Despite seeing a doctor regularly for diabetes, Kaplan, now 44, said his doctor never offered him an HIV test and made assumptions about his sexual orientation.
"I would say, 'I don't date girls,' and hoped he might simply have a clue, but (he) never seemed to allow for the fact I could be gay," Kaplan said.
He said doctors need to create "an open and accepting environment that talks about sexuality as human nature."
"The reality is, today, the majority of HIV infections are among men who have sex with men," Kaplan said. "Without a doubt, we need broader screening efforts, but I think overall we need broader talk about sexuality in the United States."
If doctors aren't asking about sexuality and sexual activity, he said, then they miss the opportunity to recommend routine testing to young gay men.
The reasons that members of this community don't get tested vary, but there are common threads that touch youth across all demographics, especially questions about what love and sex means after a positive HIV diagnosis.
"What is sex going to look like? ... What is life going to look like? Am I going to die?" These are some of the questions Diggs hears often from those he counsels.
The fear of stigma and isolation is great enough that it "will stop people from wanting to know their status," he said, "but it won't stop the sexual behavior that's happening."
For gay, bisexual and transgendered youth, he said, the fear of isolation can be intensified for those with strong religious backgrounds. They may feel their faith or community will abandon them because of their sexual identity. Diggs said he has seen this lead to risky behavior, and he urges parents to be involved early in an open dialogue about safe sex.
This includes recognizing that a message of abstinence doesn't always work with teens and young adults, he said, and recognizing that the conversation should be focused on sexual health, not just avoiding pregnancy. For a gay teen, he said, preventing pregnancy doesn't translate to safer sex.
Diggs suggests moving sex and sexual health out of the shadows by making testing a regular family event and using that time as an opportunity to talk about the family's belief system around partnering, sex and marriage.
But being open about one's sexual health isn't always an easy thing -- a lesson Traylor has learned when she broaches the topic of dating. "When I get to the point and I ask someone, 'Would you date someone that's HIV positive?' A lot of people can't answer that question."
Learning when to disclose her status has become part of the learning curve for Traylor. She said being upfront earlier about her status has made things better. People respect her honesty and it makes the conversation easier to have.
Other obstacles
For a teen, finding and getting to a testing facility can be a challenge all its own.

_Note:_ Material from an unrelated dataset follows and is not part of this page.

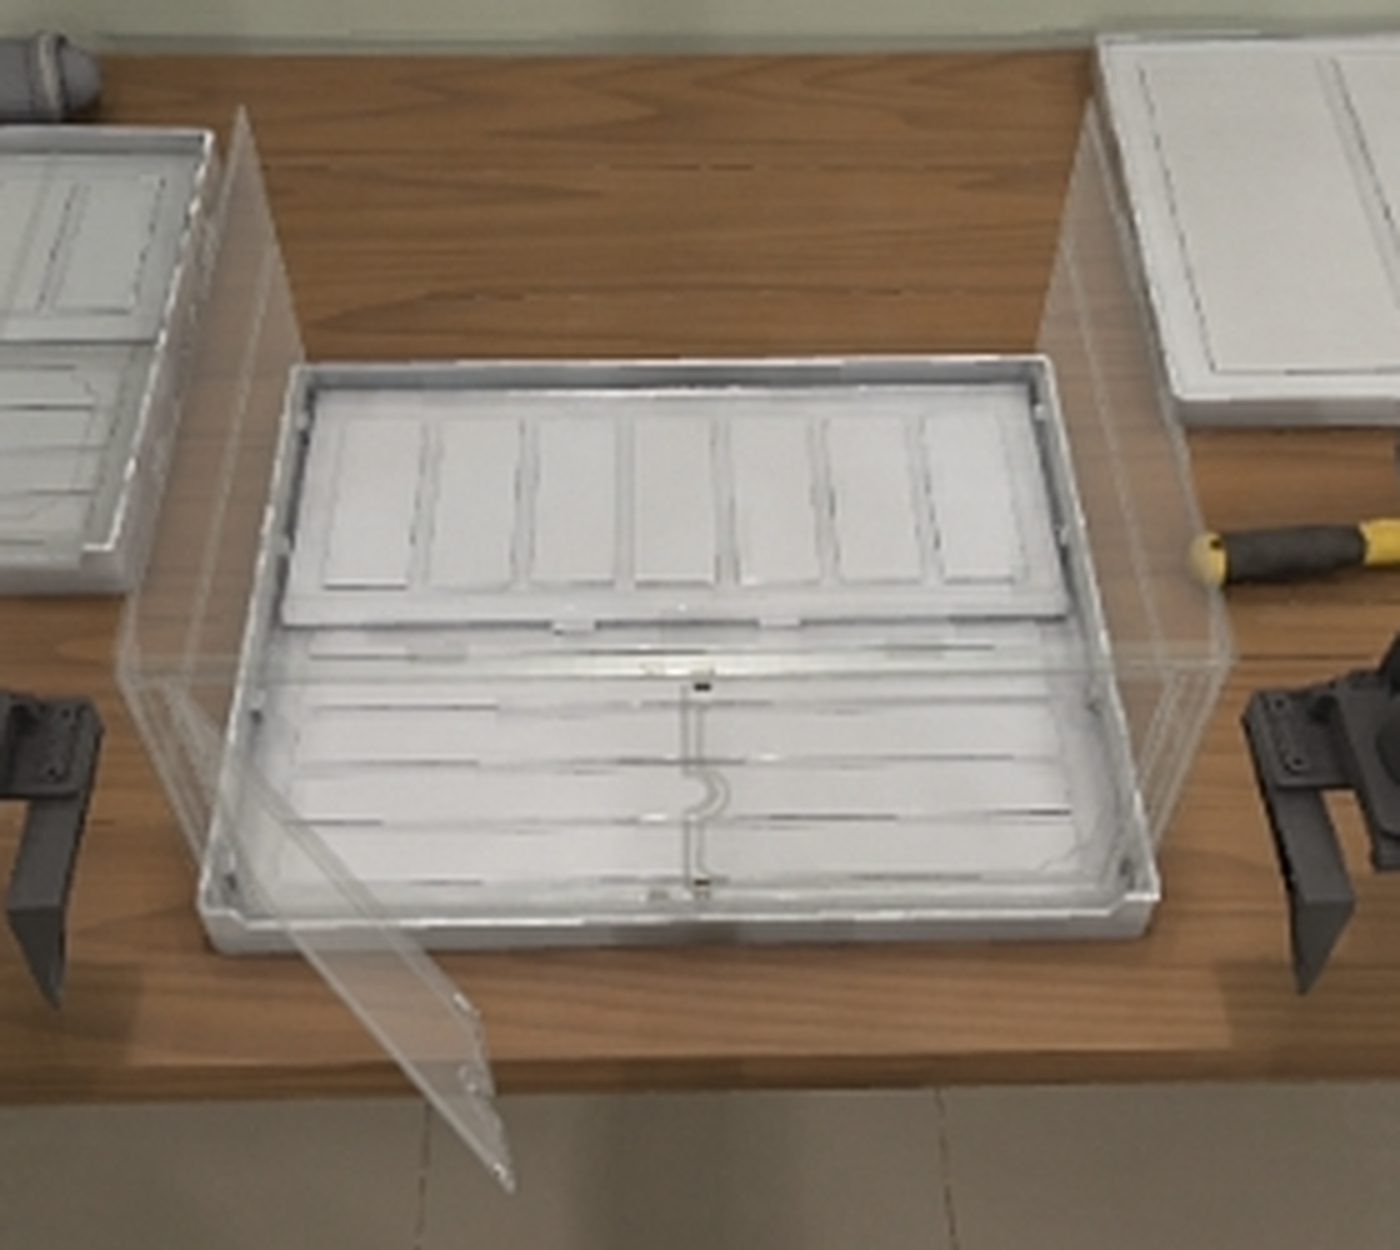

Ainka Gonzalez, prevention programs manager at AID Atlanta, said she has seen teens struggle to get tested simply because they can't get transportation to a testing facility. For a high school student, teens must find a location that operates outside of school hours if they don't want to involve their parents. And, if a teen tests positive for HIV, their parents may need to get involved anyway.
"Laws differ around the country, but usually if you do test positive for HIV and you're underaged, a parent would have to consent for treatment," Gonzalez said. "If a young person may be having other challenges at home, this of course will amplify it."
Kaplan thinks easier access to testing is crucial. "If kids got to a place where they were routinely offered screening ... they wouldn't struggle with 'Where can I get tested? Who do I talk to about it?' And a lot of the stigma would be eradicated," he said.
The next hurdle is paying for treatment. Teens who are too young to have their own health insurance and young adults up to age 25 who are on a parent's health insurance plan will likely need family support to pay for medication. Without insurance, they often need to contact the department of health -- an option Traylor, whose medication runs $3,000 a month, finds "terrifying."
"At one point, I was so afraid that I wasn't going to get health insurance anymore that I stopped taking my medicine," she said, and hoarded medication because she expected a month-long wait for a doctor's appointment through the department of health.